The submission advocates for funding approaches to arrest the increasing inequality of access and outcomes occurring in the Victorian education system, as well as the rising costs of education. The importance of data collection and tracking of student outcomes, particularly outcomes for students facing disadvantage, is also discussed.

Schools Funding Review Submission

The VCOSS submission to the Schools Funding Review examines the role of school funding arrangements to support children and young people who face barriers to participation and makes a number of recommendations for improving the funding system. It considers the recommendations of the 2011 Gonski Review along with Victoria’s current school funding system, the Student Resource Package. Broader issues are also considered around the costs of education, which are restricting children and young people experiencing disadvantage from fully participating in schooling.

The submission advocates that a greater proportion of school funding is allocated towards the equity-based funding component to help remove the discrepancies that exist between advantaged and disadvantaged students. It highlights the importance of targeting equity funding towards the most disadvantaged students and schools where it will have the most benefit. This includes better recognising the impacts of concentrated disadvantage within a school and factoring this into the funding model.

The submission discusses a number of improvements to the school funding model to better support students experiencing disadvantage. This includes ensuring that funding follows students regardless of where they are located within the education system; recognising alternative education as a legitimate education pathway for young people and funding it equitably;  providing greater support and stronger accountability mechanisms for schools to encourage the retention of students and help prevent early school leaving; and increasing the transparency and accountability of how school funding is distributed and used, in particular how equity funding is used to support disadvantaged students.

VCOSS and its members are also increasingly concerned about the rising costs of education and the adverse effects it has on life outcomes for students facing disadvantage. The submission advocates that no student should be educationally disadvantaged due to the cost of education.  Key approaches to achieving this include requiring the Department of Education and Training (DET) to monitor and track the actual costs associated with providing ‘free instruction’ and provide greater support to disadvantaged families to meet these costs; provide schools with greater guidance and support about how to assist disadvantaged families; and monitor and enforce that every government school has a financial hardship policy and a parent payment policy that complies with DET’s requirements.

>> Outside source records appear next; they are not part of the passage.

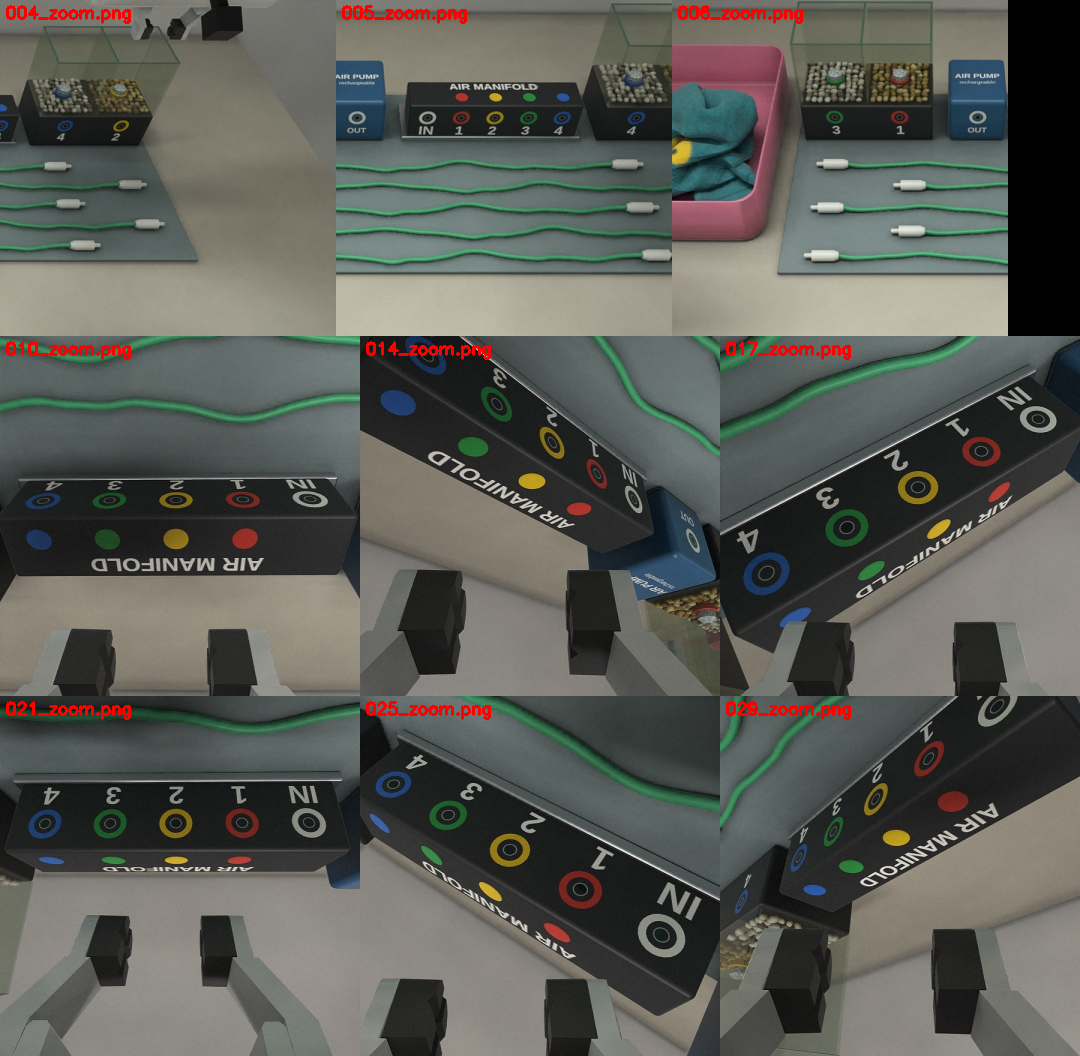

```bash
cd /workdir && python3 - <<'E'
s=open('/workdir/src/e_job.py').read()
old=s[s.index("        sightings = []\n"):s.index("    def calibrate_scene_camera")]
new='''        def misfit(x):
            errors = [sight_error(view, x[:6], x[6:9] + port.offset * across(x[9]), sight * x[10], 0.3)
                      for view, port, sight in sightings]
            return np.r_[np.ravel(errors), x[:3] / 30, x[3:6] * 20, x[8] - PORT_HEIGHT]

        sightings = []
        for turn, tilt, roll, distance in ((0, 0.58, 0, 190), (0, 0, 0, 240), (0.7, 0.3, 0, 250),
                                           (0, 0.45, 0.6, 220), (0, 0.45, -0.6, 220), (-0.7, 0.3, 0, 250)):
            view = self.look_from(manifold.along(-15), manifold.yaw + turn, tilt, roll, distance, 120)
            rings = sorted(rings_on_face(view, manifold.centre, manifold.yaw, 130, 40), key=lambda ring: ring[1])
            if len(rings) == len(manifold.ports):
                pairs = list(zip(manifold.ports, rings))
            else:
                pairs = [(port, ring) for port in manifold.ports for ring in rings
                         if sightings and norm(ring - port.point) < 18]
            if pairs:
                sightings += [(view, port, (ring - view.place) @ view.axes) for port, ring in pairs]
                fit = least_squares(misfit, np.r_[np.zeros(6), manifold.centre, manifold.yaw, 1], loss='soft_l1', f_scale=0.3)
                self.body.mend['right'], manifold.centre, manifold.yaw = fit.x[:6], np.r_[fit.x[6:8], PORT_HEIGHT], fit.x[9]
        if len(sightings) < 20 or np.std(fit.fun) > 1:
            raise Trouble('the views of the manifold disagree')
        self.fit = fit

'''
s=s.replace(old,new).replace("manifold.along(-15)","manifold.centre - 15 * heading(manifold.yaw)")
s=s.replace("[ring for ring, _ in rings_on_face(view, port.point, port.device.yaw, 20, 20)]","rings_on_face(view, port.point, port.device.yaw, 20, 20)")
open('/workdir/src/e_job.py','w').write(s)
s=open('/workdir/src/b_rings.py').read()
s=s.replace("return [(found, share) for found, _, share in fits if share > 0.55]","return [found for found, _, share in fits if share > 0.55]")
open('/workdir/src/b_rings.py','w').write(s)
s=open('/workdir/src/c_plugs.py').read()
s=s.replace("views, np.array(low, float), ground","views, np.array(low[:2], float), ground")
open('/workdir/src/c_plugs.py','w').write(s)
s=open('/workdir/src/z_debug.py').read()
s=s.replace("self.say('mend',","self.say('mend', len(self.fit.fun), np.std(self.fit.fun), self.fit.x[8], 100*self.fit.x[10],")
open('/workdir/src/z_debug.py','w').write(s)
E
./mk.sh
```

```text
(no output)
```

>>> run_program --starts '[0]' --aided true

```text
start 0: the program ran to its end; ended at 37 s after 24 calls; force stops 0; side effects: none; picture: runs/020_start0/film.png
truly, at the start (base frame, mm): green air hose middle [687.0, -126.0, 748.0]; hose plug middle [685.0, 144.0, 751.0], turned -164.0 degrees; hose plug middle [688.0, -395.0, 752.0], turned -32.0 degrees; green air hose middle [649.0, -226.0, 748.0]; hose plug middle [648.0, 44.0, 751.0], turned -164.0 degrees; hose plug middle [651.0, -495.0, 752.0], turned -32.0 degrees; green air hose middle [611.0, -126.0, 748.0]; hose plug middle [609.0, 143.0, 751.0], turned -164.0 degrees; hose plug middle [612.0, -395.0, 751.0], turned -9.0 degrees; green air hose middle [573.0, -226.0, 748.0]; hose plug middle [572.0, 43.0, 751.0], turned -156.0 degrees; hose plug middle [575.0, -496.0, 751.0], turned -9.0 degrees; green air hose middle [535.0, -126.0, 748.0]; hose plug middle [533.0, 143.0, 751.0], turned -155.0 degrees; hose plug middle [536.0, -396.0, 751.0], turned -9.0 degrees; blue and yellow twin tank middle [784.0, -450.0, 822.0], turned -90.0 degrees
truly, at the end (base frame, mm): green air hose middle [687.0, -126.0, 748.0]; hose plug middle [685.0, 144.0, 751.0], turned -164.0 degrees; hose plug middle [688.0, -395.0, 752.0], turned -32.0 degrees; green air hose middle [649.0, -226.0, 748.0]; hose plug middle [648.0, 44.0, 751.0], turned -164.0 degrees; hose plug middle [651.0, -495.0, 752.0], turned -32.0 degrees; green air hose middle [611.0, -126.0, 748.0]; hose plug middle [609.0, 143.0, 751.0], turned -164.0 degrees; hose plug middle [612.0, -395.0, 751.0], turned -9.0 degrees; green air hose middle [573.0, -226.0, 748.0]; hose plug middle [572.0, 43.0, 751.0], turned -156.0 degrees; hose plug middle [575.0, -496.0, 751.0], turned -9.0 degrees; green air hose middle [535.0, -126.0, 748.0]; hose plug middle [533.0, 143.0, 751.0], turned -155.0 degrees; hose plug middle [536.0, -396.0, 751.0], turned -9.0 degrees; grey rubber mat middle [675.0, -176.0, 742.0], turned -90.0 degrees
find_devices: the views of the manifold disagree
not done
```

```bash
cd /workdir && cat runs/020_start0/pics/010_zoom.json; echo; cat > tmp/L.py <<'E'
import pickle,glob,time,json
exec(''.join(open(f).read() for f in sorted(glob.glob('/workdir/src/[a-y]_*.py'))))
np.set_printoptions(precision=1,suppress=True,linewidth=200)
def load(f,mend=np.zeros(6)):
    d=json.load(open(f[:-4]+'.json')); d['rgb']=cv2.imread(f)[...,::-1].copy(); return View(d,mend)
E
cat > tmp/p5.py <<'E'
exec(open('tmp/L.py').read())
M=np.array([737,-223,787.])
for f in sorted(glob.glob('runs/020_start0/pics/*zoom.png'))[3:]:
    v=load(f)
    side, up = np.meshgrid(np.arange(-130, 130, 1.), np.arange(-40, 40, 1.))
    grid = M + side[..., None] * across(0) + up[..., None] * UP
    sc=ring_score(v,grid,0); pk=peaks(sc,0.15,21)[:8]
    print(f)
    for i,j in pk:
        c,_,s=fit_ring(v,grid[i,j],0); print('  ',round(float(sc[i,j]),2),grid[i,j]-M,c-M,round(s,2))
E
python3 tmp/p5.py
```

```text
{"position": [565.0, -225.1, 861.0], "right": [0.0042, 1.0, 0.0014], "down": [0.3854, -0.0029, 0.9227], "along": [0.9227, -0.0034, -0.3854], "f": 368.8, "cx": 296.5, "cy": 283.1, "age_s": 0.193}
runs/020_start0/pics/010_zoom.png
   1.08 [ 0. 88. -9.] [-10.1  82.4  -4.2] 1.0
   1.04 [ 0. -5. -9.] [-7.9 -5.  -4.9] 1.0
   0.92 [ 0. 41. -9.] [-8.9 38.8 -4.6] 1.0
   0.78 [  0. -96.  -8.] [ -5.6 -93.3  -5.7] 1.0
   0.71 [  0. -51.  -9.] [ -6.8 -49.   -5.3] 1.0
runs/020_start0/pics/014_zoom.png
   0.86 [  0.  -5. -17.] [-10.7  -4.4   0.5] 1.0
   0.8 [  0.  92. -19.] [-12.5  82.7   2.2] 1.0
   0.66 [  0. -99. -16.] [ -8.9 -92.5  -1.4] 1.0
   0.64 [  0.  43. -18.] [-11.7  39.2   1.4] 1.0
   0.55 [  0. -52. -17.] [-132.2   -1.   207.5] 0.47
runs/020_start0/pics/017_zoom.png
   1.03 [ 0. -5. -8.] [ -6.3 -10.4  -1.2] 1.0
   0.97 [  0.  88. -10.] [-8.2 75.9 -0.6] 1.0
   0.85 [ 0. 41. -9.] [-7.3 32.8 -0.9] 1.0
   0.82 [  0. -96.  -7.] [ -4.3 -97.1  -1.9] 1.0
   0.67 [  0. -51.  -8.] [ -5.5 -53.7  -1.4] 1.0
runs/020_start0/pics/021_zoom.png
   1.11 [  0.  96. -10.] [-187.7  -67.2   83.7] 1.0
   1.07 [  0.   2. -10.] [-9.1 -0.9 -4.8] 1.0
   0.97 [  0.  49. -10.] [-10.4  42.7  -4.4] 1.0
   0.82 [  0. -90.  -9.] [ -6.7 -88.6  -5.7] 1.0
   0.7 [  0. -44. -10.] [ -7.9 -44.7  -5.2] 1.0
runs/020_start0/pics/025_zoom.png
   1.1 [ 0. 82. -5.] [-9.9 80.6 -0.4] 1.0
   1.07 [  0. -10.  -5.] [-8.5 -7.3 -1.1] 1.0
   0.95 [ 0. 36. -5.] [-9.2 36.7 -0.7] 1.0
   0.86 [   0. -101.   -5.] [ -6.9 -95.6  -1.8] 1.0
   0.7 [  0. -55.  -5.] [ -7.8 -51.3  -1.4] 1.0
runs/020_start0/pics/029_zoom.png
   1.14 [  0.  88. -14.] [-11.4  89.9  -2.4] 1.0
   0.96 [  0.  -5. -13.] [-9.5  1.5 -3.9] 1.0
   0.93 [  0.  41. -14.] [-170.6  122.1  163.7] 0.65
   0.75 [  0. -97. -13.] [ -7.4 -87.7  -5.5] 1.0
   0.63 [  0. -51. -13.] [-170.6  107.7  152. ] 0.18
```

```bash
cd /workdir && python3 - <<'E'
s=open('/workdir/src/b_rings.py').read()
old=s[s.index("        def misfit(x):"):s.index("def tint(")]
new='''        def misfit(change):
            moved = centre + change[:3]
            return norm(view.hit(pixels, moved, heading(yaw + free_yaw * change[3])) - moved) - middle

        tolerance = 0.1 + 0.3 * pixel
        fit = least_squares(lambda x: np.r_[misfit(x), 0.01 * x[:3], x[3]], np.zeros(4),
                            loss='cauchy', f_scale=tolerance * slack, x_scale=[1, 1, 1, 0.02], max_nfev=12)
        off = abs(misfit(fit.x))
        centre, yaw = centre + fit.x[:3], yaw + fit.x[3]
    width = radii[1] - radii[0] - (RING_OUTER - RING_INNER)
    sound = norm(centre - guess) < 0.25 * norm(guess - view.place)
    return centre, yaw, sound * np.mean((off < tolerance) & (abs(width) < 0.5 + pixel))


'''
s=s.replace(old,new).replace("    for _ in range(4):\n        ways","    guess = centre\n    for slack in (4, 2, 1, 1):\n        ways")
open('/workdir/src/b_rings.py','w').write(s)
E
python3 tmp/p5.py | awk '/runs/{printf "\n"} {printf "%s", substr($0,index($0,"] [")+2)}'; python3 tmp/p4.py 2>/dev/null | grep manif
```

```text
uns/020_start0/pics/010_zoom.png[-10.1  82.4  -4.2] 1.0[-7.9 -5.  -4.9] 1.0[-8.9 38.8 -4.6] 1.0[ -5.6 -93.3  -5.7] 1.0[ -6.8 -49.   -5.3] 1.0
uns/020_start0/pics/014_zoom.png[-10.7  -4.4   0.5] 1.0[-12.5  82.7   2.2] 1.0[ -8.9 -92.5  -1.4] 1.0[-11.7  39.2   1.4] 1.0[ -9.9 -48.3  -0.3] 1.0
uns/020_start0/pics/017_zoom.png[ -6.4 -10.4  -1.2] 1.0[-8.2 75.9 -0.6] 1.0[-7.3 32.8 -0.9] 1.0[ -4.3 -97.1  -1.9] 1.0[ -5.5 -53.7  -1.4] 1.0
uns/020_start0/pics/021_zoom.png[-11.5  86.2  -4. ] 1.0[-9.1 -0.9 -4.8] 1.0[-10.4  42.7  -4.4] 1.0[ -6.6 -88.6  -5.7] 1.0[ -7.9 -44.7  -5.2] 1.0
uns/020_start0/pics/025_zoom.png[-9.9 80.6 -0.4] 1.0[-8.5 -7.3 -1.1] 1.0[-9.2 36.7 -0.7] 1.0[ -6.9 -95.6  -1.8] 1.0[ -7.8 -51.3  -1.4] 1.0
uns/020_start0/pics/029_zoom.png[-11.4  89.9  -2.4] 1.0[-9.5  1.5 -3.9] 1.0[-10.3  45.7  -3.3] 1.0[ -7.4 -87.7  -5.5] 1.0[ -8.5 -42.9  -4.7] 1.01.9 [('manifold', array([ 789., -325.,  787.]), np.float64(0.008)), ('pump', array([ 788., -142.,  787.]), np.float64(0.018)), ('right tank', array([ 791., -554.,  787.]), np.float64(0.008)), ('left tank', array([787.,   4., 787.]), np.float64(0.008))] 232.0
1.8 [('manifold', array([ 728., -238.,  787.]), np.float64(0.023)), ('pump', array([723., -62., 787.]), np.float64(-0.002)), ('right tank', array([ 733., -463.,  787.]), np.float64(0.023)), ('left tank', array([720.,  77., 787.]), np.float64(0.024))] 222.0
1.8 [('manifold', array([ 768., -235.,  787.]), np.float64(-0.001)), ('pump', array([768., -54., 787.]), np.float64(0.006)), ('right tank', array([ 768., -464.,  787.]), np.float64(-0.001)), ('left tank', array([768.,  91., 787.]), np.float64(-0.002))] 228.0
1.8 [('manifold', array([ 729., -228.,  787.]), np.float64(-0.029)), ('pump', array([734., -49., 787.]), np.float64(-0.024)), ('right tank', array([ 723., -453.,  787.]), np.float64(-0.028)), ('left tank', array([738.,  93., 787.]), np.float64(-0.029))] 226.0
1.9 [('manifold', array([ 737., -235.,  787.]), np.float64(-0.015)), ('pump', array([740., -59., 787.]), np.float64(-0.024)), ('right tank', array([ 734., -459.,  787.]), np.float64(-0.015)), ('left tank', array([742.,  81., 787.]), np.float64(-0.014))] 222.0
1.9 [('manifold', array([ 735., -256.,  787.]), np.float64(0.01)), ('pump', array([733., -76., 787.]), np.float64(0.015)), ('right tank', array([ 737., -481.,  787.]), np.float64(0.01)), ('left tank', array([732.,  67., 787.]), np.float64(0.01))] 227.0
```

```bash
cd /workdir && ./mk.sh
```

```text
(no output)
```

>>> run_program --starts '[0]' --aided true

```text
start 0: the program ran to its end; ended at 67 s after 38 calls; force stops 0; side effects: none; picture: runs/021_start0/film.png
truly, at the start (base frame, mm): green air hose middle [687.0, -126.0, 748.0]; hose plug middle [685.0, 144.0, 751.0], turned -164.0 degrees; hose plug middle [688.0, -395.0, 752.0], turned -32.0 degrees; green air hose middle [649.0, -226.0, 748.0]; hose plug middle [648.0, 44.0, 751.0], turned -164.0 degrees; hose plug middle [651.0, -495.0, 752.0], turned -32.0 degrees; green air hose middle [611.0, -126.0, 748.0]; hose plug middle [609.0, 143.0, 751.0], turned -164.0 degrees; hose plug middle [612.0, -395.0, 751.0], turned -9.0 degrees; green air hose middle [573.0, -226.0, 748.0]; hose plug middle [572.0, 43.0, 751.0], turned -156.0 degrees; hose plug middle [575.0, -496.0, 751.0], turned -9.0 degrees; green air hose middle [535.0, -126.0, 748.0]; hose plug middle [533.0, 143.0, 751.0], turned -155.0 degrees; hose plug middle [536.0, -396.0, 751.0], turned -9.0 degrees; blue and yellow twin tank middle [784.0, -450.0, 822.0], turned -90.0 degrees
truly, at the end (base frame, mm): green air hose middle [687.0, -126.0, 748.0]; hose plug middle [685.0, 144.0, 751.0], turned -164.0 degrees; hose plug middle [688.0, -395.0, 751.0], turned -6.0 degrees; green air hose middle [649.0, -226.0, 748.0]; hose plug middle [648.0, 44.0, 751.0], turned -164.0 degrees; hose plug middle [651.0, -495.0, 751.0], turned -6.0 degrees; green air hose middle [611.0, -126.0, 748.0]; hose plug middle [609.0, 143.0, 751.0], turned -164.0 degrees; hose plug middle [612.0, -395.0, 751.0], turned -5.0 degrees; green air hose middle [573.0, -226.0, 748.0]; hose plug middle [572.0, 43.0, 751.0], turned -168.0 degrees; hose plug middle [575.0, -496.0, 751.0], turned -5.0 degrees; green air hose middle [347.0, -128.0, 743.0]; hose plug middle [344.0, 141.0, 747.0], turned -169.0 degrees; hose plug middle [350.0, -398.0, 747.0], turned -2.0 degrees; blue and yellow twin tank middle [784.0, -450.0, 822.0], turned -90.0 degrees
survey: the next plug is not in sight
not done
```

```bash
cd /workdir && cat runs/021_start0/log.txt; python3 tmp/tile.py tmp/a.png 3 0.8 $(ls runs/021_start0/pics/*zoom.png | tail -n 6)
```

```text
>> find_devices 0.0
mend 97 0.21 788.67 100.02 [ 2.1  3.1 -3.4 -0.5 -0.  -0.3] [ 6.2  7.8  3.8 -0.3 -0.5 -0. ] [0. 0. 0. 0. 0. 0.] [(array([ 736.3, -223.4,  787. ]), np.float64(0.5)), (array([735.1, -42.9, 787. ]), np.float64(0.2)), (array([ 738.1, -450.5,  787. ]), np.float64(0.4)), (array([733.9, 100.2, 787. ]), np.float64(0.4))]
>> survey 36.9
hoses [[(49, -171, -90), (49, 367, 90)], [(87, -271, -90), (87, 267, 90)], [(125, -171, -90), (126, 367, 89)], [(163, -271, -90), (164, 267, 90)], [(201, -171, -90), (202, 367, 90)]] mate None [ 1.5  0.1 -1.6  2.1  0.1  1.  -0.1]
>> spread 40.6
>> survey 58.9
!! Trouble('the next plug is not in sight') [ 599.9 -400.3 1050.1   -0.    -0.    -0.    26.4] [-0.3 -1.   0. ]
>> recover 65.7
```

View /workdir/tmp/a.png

Together these submissions highlight the importance of ensuring all children, young people and adult learners have equal opportunities through education to maximise their life chances. They also demonstrate how stronger collaboration between the education and community sectors can help Victoria’s vulnerable children, young people and adult learners access the holistic support they need to fulfil their potential.

[1] T  Bentley and C Cazaly, The shared work of learning: Lifting educational achievement through collaboration, Mitchell Institute research report No. 01/2015, Mitchell Institute for Health and Education Policy and the Centre for Strategic Education, Melbourne, 2015,

[2] D Gonski, K Boston, K Greiner, C Lawrence, B Scales and P Tannock, Review of Funding for Schooling: Final Report, Canberra, December 2011, p. 111.